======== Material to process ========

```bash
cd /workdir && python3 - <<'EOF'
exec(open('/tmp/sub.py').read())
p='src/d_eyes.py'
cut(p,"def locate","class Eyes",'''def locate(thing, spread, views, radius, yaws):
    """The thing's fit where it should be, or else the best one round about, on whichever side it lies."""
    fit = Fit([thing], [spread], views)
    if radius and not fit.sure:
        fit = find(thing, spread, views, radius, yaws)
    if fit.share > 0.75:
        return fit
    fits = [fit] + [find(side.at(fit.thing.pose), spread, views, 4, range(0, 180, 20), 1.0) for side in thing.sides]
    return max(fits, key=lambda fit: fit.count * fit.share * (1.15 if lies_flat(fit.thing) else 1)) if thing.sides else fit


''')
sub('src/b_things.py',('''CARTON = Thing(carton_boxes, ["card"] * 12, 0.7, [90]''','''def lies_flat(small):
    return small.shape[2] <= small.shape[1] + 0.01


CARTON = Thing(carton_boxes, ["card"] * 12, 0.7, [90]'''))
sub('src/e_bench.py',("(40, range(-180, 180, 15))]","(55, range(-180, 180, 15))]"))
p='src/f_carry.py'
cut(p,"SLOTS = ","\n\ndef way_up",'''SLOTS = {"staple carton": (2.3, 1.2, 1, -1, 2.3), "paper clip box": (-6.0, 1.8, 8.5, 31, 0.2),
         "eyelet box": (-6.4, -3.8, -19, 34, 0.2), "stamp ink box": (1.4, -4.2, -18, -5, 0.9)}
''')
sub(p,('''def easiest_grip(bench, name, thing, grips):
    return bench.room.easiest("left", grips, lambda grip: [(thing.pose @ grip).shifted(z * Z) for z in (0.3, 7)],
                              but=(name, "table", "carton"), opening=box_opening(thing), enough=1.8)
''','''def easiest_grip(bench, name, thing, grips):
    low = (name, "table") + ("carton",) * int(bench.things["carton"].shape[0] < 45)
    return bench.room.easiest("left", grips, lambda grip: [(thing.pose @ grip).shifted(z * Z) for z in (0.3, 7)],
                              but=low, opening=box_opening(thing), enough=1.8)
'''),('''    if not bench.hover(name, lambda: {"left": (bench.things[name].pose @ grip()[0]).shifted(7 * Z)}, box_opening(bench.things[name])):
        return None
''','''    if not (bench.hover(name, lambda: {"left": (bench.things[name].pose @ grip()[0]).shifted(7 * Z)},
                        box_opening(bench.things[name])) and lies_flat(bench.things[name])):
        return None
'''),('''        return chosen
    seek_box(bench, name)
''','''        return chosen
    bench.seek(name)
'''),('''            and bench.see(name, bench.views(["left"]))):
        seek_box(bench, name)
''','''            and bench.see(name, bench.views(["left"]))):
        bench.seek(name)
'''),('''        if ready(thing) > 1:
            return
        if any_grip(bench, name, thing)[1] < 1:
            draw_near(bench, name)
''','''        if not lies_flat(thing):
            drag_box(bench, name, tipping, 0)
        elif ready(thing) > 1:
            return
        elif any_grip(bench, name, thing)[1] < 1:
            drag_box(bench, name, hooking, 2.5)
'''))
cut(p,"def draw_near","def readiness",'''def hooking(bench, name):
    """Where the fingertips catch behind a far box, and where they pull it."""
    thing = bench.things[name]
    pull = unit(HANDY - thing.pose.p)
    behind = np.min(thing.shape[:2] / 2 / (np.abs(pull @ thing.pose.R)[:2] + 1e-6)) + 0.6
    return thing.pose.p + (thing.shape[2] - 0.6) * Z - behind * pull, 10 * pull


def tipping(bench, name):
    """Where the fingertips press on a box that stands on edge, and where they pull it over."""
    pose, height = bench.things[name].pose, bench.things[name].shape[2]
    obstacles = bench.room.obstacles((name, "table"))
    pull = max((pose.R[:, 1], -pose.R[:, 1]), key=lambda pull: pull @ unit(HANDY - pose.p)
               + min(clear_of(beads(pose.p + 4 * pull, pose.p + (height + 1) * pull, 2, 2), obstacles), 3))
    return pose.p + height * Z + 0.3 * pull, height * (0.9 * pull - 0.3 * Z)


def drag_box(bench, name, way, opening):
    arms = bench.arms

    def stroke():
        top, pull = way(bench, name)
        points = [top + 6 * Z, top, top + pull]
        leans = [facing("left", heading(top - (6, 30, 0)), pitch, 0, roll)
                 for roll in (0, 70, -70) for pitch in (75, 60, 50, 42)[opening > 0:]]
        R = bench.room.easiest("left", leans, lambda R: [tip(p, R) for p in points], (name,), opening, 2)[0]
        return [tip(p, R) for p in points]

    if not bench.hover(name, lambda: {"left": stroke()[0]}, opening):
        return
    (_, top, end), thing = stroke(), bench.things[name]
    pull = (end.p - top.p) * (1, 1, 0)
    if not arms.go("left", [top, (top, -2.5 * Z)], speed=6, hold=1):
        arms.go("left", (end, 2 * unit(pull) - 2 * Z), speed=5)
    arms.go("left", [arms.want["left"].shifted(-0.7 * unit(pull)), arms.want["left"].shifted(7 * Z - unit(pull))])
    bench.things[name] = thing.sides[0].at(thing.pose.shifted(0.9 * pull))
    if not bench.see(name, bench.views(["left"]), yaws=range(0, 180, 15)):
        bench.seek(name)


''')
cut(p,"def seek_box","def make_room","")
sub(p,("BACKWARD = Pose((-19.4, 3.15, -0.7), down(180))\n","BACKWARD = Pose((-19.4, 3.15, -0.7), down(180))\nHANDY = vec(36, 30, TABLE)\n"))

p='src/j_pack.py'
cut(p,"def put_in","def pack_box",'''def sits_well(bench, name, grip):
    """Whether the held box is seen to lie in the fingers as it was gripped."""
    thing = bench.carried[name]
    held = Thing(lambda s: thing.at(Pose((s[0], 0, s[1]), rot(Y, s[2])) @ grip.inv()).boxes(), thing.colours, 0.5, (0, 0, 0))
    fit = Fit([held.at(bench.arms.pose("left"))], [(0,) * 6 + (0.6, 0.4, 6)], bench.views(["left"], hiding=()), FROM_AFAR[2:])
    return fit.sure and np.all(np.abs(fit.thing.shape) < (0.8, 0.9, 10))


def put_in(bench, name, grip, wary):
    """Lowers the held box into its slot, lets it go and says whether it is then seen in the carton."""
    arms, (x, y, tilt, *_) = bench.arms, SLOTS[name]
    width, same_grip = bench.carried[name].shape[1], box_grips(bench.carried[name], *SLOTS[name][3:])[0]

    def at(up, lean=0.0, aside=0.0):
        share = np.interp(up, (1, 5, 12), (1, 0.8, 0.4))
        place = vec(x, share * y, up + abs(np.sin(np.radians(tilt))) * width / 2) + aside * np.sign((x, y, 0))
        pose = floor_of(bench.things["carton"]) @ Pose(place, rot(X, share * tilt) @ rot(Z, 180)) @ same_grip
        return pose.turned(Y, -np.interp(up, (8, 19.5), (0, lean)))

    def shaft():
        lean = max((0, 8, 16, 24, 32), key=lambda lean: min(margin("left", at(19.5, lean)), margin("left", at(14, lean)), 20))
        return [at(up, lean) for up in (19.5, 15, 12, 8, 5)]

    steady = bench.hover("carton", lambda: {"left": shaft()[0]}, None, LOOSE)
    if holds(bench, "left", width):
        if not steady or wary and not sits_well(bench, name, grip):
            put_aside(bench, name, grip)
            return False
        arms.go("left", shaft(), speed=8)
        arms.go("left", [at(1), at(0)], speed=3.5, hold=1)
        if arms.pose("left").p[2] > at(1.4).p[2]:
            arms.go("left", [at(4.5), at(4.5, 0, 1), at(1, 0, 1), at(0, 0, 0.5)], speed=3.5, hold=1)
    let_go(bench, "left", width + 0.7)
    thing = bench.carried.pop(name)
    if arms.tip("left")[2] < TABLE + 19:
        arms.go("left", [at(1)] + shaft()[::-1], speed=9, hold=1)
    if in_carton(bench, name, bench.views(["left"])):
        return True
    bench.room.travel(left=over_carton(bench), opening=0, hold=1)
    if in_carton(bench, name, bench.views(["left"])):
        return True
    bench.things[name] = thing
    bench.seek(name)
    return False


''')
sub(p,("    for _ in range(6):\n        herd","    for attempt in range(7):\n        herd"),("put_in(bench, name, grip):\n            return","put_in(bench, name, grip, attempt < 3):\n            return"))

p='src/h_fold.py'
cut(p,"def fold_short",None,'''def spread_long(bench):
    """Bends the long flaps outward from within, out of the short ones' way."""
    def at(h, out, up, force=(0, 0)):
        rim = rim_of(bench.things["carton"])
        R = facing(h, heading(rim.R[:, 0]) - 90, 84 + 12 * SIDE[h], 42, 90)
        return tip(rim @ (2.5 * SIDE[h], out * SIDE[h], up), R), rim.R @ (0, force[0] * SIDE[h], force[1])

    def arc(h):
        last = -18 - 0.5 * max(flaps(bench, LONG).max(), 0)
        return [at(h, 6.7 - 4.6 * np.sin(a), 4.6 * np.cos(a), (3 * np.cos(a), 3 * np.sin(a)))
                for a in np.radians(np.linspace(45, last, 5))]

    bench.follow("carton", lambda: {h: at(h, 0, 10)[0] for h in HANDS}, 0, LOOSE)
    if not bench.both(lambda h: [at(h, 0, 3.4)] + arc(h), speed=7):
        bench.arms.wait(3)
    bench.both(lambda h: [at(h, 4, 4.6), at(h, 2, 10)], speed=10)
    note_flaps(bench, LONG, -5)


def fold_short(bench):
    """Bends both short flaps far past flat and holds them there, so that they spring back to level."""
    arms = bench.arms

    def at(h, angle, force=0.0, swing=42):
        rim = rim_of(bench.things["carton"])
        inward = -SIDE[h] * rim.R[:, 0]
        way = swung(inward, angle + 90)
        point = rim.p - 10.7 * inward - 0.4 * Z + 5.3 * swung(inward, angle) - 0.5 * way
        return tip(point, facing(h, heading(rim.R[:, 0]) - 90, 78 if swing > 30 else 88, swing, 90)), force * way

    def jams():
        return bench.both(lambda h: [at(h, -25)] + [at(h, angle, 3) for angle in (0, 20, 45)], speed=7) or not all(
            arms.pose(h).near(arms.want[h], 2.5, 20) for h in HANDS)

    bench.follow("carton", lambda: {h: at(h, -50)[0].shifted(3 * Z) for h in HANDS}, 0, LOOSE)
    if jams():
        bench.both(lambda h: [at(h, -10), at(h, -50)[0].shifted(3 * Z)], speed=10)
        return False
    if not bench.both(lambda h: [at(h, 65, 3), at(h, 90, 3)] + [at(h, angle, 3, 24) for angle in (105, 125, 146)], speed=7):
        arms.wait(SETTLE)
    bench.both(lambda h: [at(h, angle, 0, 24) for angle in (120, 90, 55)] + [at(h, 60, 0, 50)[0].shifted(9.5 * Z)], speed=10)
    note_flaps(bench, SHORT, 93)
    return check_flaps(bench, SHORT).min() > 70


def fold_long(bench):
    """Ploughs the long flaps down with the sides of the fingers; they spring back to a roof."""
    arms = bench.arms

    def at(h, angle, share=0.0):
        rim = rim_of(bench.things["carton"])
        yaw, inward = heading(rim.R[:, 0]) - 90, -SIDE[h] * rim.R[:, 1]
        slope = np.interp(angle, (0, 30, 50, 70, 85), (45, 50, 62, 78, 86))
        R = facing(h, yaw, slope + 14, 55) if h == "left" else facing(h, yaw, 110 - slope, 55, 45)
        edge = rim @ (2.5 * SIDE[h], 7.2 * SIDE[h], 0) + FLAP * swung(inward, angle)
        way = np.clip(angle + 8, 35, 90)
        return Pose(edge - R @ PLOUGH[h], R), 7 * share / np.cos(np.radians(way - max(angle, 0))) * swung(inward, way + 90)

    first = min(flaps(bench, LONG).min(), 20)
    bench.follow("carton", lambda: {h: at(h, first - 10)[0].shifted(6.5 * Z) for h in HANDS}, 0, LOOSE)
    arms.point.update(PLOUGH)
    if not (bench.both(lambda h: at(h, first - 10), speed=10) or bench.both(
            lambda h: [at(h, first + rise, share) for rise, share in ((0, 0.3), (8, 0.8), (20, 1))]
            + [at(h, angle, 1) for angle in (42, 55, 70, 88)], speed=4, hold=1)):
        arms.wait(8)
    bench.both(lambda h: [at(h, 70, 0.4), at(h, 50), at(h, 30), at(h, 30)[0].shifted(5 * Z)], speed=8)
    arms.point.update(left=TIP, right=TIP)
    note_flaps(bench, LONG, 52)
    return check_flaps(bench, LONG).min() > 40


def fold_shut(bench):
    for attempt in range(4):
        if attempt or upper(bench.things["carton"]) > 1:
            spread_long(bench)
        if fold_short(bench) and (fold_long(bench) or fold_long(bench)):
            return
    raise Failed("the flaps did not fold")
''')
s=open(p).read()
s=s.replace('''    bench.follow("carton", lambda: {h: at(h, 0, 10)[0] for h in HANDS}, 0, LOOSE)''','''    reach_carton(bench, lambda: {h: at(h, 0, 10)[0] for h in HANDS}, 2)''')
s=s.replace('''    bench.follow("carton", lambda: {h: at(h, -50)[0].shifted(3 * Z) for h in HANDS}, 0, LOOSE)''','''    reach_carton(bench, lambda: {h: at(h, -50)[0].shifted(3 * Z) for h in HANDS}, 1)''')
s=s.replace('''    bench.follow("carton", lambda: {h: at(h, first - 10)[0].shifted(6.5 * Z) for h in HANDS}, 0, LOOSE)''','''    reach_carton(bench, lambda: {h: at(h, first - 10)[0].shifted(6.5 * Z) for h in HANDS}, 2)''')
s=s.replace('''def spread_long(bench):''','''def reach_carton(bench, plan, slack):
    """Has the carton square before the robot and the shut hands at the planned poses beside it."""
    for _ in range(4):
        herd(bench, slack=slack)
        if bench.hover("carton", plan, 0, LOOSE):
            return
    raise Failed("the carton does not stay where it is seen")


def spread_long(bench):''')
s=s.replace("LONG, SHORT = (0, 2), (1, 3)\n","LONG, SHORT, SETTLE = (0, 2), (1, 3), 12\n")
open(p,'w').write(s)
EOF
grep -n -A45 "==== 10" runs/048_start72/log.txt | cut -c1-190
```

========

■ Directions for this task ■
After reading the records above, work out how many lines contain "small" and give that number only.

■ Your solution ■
2